Alterations in BK function have also been reported in subarachnoide hemorrhage (SAH). BK currents are attenuated in rats under SAH when compared to control which were accompanied by decreased BK activity and β1-subunit expression. However, inside-out patches did not reveal any differences in the conductance and voltage sensitivity of the BK channels [125]. Accordingly, it has been reported the reduction in Ca²⁺ spark-induced transient BK currents, without change in BK channel density or single channel properties in SAH model rabbits [126]. BK has been shown to mediate constriction in response to augmentation of external K⁺ in brain slices from SAH model rats [127], an effect reversed by inhibition of BK, leading to vasodilatation.
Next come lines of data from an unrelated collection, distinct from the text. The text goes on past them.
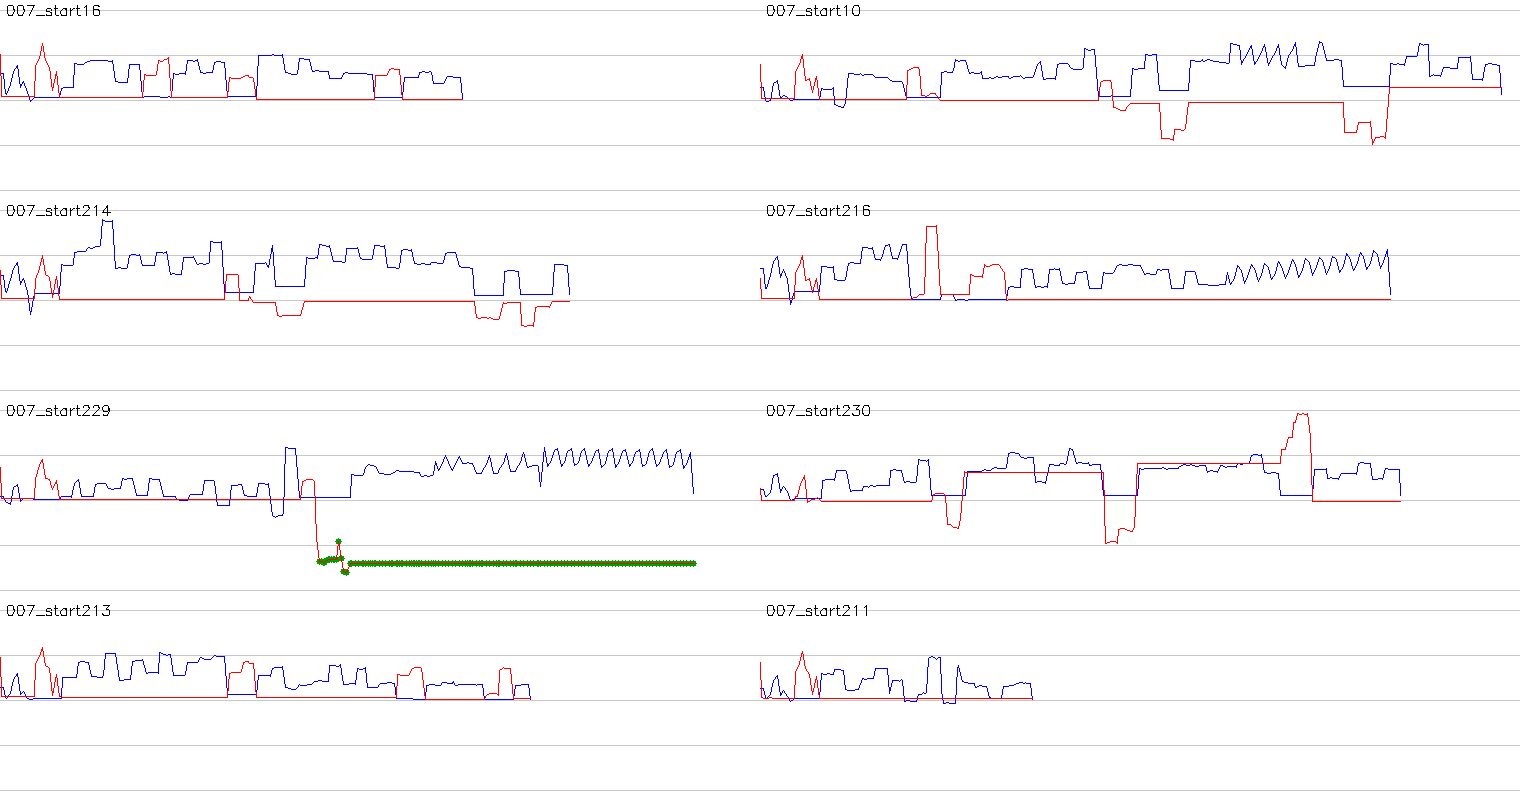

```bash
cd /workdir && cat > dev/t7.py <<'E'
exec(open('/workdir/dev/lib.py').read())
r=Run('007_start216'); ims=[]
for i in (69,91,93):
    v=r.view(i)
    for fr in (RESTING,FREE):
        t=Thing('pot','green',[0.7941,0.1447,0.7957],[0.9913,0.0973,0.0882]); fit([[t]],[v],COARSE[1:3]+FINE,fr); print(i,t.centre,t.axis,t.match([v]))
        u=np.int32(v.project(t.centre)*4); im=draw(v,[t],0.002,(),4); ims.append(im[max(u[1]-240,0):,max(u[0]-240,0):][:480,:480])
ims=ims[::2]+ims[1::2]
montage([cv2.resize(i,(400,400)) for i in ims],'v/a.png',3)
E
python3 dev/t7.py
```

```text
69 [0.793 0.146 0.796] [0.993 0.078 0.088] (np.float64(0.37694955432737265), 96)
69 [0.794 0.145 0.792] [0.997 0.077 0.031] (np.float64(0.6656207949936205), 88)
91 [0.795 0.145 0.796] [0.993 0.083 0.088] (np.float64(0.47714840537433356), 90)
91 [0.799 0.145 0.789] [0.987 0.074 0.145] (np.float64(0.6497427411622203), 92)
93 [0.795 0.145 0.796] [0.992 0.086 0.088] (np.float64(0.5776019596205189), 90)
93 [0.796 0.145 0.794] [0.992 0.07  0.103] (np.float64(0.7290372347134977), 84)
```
BK in cardiovascular aging

Aging is associated with changes in the structure and function of blood vessels leading to cardiovascular diseases. Hyperactivity of the coronary arteries, which can cause intense and sudden coronary spasm, is commonly observed in the elderly [3]. Studies on BK functionality in aging are still preliminary and little is known about BK role in cardiovascular aging. BK expression is diminished in coronary arteries from old rats. However, there are no changes in its biophysical and pharmacological properties [128]. Importantly, exercise training has been shown to attenuate the decreased BK expression in vascular smooth muscle cells from coronary arteries in old rats [129]. In contrast, even though aging decreases cerebral blood flow due to an increased arterial tone, the expression, kinetics or Ca²⁺ sensitivity of BK are not altered in cerebral vascular myocytes from old rats [130]. In small mesenteric arteries, BK contribute to acetylcholine-induced vasorelaxation and are at least partially responsible for the characteristic age-related endothelial dysfunction [131]. Inhibition of K⁺ channels impairs isoprenaline-induced vasorelaxation in a higher extension in aged rats (54 weeks-old) than in 8 weeks-old animals [132]. BK is also involved in the decreased 11,12-epoxyeicosatrienoic acid-mediated corpus cavernosum relaxation in old rats [133]. BK expression is decreased in arterioles of the soleus and gastrocnemius muscles from old rats, and it seems to play a role in the regulation of the vascular tone in soleus muscle [134]. In humans, particularly in women, increasing age upmodulates the protective effect of the E65K allele against moderate-to-severe diastolic hypertension [108].

Conclusions

BK channels can be regulated by several stimuli that allow them to work as integrators of cell signaling, excitability and metabolism. In the vascular system they play a crucial role in the maintenance of vascular tone. Accordingly, BK channels are potential targets for therapeutic approaches. Aging is a key factor in the development of cardiovascular diseases. Abnormal BK expression and activity observed in experimental animal models indicate that these channels are possible mediators of the functional changes seen in aged blood vessels. Thus, BK can be targeted to decrease the incidence of cardiovascular diseases in the elderly population. The mechanisms whereby dysfunction of BK contributes to the impairment of vascular function are still unclear and further investigation is required to determine the role of BK in aging and disease.